Hace unos días, justo antes de dormirse, después de nuestro ratito de lectura, que es cuando tiene (tenemos) la guardia más baja, Rn. me comentó algún suceso relacionado con otra persona (no recuerdo si su hermana o algún amigo) que denotaba su capacidad de empatía. En ese momento sentí que se me escapaba la ternura por los poros.

Yo:   Rn., eres una persona muy buena, y yo estoy muy orgullosa de ser tu madre...

Rn.:  (con expresión triste)  Yaaaaa....  Y Jesus era una persona de las más buenas, y mira, lo mataron...

Anteayer, en el mismo momento, antes de dormirse. Acabábamos de leer "La vieja Iguazú". Es un precioso cuento en verso de Gonzalo García (Darabuc), una historia muy tierna con unos maravillosos cambios  de ritmo que me encantan y le encantan.

Yo:  Rn., ¿sabes?. De todos tus libros, este es uno de los que más me gustan.
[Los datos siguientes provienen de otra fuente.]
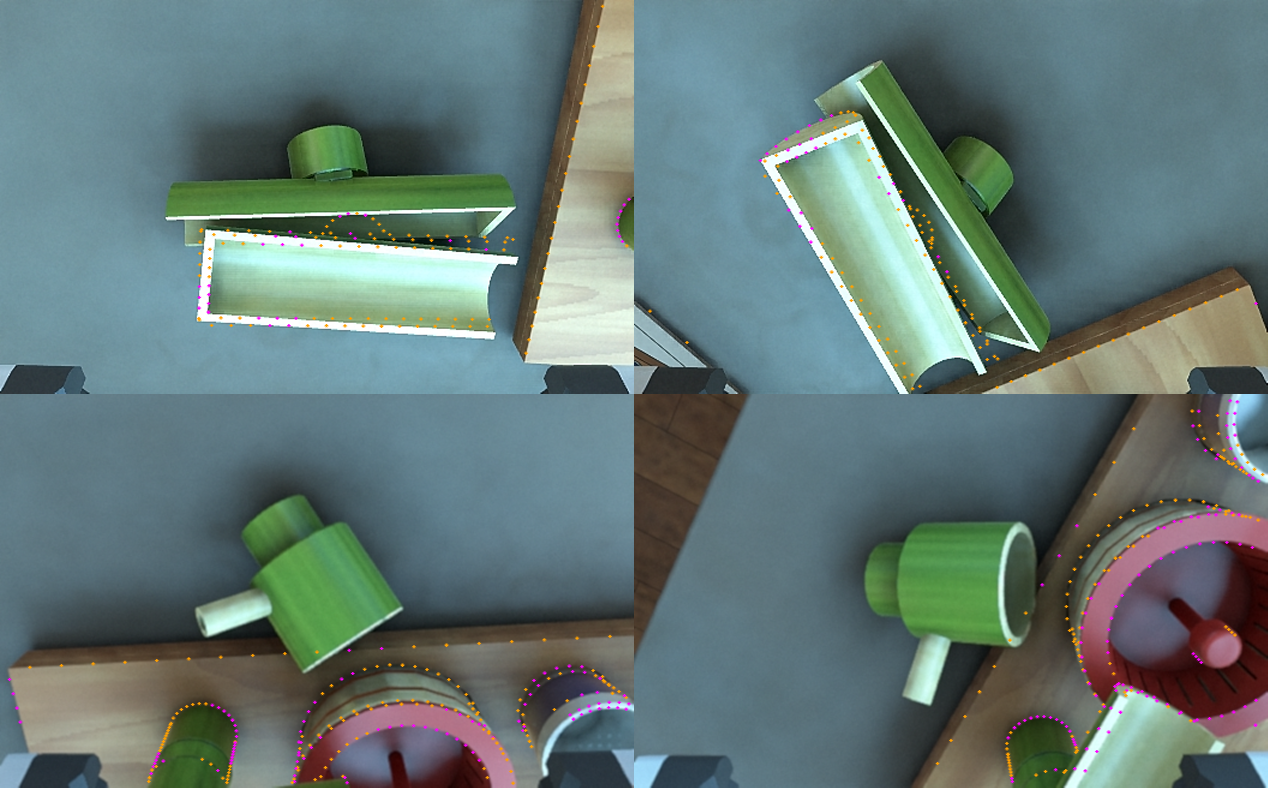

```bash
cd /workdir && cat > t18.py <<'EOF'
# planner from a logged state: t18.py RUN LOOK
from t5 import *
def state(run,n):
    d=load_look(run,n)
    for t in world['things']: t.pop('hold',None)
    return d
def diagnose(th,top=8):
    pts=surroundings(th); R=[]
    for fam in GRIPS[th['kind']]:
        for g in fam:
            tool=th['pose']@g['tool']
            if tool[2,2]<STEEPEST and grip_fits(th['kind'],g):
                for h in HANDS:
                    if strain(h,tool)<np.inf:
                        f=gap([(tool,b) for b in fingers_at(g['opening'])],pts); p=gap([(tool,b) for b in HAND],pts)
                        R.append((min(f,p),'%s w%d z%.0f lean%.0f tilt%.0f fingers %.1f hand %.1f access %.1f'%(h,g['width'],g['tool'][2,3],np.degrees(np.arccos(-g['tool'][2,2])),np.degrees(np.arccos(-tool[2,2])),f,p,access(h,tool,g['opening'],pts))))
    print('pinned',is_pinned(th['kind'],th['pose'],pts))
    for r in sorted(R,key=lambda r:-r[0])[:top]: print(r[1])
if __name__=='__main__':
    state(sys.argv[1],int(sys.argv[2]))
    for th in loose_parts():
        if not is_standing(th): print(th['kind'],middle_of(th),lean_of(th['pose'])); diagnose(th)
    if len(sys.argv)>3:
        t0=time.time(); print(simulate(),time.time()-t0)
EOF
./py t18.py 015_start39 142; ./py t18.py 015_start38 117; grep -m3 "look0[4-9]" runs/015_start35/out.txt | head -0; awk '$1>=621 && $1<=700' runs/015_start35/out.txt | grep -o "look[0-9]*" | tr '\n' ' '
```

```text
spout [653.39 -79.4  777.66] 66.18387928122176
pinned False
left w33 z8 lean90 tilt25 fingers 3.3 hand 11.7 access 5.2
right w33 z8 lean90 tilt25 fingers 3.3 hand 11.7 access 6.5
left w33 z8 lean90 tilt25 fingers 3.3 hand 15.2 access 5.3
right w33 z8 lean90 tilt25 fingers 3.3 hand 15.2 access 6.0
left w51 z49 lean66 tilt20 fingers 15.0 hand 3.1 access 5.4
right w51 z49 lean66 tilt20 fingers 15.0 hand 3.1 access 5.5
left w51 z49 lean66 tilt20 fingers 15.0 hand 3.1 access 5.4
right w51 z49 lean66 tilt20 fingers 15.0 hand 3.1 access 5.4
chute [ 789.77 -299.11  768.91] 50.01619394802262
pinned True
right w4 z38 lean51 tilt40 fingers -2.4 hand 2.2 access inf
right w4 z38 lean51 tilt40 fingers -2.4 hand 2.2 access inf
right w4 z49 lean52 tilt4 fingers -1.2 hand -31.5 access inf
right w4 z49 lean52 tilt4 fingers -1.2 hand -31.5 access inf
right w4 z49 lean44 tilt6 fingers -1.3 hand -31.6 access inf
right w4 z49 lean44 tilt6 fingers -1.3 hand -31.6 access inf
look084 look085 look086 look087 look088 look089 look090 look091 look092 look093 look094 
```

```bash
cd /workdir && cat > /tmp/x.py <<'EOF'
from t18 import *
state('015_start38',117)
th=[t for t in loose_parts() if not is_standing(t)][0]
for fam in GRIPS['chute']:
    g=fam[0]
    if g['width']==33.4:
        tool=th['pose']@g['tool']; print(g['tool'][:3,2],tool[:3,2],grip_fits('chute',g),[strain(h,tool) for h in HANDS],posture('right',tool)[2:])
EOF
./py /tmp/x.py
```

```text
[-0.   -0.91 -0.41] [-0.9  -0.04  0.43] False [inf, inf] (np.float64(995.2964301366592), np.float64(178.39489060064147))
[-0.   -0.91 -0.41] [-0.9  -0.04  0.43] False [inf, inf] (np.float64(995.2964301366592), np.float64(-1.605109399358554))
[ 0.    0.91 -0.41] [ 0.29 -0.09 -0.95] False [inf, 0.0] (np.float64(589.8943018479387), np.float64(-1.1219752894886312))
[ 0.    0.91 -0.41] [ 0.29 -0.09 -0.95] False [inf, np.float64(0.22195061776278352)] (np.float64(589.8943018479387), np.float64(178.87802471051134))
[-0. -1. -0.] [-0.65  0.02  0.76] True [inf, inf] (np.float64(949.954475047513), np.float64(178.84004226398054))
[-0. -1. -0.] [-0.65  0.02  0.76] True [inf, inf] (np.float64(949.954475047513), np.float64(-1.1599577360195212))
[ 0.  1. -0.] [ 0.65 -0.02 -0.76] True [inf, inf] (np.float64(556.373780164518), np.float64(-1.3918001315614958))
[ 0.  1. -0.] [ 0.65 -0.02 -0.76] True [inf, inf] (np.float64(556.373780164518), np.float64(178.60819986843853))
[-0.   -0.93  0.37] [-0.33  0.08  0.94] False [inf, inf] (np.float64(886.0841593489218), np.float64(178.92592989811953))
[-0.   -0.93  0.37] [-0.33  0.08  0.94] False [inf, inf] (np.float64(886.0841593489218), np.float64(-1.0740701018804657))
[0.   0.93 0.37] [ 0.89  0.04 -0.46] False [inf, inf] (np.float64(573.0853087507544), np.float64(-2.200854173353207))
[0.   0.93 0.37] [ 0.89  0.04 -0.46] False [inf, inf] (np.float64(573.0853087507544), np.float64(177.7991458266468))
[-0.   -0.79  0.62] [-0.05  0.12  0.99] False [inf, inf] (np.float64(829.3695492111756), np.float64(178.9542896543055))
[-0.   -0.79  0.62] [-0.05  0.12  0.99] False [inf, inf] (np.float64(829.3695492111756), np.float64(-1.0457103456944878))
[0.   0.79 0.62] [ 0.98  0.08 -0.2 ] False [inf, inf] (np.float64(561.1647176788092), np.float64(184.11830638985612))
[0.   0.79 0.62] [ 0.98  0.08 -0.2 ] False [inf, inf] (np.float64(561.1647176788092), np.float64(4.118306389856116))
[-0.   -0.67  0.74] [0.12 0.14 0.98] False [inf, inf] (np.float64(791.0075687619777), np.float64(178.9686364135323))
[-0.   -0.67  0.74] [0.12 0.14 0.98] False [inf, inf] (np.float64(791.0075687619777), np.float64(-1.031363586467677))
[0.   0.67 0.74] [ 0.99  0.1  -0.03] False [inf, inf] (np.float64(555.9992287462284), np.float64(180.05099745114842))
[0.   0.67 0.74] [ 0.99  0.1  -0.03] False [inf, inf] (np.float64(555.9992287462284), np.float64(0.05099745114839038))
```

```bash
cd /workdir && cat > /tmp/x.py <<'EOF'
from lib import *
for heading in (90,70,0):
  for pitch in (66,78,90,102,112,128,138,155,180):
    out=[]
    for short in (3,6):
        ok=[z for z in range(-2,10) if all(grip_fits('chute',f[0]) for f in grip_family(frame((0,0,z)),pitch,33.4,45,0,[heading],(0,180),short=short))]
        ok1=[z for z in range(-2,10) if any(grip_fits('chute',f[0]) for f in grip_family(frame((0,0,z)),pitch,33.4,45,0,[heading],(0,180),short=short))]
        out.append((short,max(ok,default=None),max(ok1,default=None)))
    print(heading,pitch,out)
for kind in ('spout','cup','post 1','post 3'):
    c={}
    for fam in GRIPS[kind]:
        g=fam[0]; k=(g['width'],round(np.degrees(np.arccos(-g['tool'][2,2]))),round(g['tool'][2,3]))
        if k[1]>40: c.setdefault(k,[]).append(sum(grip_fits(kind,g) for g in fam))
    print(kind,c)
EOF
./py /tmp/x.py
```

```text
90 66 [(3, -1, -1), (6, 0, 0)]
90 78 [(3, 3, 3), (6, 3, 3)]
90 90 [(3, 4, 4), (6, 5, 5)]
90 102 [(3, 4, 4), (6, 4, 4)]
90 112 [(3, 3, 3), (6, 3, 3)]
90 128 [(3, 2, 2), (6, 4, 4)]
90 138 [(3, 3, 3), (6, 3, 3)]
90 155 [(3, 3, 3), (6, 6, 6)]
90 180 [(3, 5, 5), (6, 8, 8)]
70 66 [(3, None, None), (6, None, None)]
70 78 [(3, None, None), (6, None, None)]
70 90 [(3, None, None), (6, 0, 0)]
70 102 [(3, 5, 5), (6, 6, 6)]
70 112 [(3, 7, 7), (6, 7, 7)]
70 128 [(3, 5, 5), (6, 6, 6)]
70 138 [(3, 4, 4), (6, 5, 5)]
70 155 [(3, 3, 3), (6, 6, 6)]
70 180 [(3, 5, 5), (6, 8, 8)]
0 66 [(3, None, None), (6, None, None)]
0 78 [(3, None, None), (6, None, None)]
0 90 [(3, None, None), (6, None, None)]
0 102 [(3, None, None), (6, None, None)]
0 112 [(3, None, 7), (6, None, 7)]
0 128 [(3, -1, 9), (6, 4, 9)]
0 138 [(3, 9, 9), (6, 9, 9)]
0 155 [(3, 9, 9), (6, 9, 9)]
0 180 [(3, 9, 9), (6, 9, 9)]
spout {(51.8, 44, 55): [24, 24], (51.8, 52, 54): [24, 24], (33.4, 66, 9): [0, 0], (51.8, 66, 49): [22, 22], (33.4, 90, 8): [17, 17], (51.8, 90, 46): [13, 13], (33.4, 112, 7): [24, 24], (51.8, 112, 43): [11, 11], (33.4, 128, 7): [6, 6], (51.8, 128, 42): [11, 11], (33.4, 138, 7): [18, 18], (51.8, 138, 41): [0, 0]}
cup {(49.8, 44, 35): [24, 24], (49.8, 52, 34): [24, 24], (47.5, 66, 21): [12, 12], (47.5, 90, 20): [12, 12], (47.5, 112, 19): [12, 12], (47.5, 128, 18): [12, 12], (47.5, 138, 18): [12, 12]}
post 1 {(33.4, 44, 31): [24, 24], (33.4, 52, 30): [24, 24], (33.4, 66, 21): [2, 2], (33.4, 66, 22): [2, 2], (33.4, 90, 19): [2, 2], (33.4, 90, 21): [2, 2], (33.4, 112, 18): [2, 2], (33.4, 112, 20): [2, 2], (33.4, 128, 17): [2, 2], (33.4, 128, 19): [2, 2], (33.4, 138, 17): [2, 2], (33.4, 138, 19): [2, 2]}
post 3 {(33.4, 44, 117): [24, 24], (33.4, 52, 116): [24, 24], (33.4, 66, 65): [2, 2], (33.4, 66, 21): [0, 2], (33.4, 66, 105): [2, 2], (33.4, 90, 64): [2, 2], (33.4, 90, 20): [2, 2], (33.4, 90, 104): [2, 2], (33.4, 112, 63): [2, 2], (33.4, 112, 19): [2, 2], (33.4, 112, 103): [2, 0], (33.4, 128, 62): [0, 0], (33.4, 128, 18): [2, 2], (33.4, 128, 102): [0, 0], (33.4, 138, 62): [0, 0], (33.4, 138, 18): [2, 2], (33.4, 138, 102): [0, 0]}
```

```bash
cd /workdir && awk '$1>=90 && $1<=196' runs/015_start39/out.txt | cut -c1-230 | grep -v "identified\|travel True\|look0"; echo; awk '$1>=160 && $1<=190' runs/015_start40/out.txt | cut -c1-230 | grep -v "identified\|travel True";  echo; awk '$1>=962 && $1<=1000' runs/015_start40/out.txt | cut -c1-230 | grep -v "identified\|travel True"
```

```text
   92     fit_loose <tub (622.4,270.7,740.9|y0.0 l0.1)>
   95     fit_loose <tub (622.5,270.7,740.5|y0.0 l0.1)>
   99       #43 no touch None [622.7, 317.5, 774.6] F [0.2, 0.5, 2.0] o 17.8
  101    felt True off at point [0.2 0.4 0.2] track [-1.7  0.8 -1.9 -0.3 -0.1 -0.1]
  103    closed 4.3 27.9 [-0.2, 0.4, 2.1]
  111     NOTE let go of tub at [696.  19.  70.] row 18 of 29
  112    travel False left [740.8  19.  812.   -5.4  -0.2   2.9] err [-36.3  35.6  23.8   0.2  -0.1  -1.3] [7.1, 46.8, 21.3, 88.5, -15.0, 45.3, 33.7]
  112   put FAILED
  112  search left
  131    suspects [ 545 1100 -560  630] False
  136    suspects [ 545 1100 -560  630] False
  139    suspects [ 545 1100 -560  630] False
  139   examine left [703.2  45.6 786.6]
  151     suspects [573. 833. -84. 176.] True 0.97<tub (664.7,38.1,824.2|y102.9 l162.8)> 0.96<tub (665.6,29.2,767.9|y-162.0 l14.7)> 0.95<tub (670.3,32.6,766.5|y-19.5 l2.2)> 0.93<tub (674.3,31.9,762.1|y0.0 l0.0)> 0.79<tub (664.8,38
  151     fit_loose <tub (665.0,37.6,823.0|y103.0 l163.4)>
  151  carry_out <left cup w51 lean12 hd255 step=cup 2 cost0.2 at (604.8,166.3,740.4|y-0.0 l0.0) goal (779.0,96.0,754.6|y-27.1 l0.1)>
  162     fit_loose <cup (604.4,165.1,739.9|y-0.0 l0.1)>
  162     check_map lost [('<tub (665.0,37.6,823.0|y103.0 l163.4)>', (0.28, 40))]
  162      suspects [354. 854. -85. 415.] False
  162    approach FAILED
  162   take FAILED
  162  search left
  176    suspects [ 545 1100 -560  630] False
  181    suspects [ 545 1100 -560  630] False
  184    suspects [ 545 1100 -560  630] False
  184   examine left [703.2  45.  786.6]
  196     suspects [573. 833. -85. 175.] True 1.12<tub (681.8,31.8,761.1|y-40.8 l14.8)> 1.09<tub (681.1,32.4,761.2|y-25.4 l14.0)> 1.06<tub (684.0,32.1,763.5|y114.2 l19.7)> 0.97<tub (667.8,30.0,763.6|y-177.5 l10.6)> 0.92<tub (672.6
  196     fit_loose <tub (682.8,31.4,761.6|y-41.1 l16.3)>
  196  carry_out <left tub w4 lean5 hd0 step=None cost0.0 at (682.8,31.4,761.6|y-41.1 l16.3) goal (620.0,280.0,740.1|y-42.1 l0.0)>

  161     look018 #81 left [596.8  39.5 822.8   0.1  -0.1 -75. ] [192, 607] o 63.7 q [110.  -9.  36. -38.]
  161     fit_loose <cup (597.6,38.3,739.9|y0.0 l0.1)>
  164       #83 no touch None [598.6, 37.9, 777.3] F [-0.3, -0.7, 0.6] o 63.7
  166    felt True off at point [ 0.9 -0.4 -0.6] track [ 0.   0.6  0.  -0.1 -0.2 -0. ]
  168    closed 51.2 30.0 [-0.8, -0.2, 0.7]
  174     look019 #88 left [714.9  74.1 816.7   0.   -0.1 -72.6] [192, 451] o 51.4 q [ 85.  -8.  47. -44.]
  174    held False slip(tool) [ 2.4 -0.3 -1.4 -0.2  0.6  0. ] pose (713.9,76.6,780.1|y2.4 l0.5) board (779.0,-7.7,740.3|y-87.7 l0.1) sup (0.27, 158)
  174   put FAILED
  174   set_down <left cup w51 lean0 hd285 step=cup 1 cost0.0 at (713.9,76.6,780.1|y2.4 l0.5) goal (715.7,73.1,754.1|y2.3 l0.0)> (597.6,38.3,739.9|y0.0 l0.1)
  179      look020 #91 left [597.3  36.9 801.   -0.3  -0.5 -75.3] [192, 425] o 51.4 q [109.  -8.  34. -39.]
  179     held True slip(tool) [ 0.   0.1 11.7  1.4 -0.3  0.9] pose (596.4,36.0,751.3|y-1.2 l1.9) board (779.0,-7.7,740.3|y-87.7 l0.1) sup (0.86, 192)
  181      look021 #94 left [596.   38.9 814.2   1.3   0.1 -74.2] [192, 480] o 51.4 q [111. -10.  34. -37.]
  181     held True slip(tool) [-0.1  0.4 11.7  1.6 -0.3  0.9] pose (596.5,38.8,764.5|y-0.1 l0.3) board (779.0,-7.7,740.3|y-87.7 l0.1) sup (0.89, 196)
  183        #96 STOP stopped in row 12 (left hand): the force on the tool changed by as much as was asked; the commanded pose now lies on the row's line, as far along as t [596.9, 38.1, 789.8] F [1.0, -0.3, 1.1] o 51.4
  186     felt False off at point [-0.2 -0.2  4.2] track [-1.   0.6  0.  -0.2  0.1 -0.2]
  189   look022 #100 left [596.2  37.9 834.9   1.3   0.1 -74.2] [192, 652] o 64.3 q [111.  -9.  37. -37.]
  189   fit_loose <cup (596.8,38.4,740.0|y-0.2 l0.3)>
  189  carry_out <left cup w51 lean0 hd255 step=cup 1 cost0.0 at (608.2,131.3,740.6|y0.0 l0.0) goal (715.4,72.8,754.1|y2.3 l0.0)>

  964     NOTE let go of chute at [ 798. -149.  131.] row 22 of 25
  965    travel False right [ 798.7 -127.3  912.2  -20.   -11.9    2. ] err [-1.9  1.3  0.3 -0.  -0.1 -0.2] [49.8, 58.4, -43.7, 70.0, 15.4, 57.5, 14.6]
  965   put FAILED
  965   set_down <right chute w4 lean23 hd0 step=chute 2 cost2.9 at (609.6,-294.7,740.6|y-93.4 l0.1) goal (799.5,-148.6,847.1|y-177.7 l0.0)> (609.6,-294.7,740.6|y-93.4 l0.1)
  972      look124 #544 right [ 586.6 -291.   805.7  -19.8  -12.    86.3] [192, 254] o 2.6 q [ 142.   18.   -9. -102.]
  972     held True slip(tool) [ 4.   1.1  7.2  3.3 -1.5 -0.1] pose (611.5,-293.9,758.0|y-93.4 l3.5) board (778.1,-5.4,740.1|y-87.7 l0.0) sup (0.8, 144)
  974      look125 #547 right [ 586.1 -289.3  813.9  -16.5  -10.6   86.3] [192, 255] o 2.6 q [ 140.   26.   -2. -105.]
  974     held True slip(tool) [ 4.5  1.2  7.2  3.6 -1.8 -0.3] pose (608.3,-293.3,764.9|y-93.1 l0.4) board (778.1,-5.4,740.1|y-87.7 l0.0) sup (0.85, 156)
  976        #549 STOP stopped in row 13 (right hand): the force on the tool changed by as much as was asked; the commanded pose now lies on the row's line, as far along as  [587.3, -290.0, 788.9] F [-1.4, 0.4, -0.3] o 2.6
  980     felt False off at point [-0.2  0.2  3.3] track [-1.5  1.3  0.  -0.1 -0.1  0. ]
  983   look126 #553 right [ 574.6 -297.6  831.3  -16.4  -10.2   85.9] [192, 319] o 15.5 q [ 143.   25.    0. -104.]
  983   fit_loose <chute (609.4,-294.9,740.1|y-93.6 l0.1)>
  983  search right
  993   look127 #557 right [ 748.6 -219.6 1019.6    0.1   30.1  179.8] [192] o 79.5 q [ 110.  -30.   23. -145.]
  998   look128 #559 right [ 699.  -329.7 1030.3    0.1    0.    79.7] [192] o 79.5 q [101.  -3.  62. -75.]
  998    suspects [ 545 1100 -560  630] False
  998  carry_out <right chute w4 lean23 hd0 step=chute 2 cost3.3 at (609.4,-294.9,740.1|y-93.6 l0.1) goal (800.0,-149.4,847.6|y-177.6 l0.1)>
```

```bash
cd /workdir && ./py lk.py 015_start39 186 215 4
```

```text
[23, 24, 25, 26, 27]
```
Es muy triste, porque la vieja Iguazú se muere, pero también es muy bonito...

Rn.:   Sí, pero es más triste lo de Jesus. Porque  la vieja Iguazú se murió así, alegre, y a Jesus lo mataron, y fíjate, clavado en la cruz, con una corona de espinas, y le pincharon con una lanza...  Eso es aún más triste que morirse...

Feliz martes. Por aquí luce un sol maravilloso.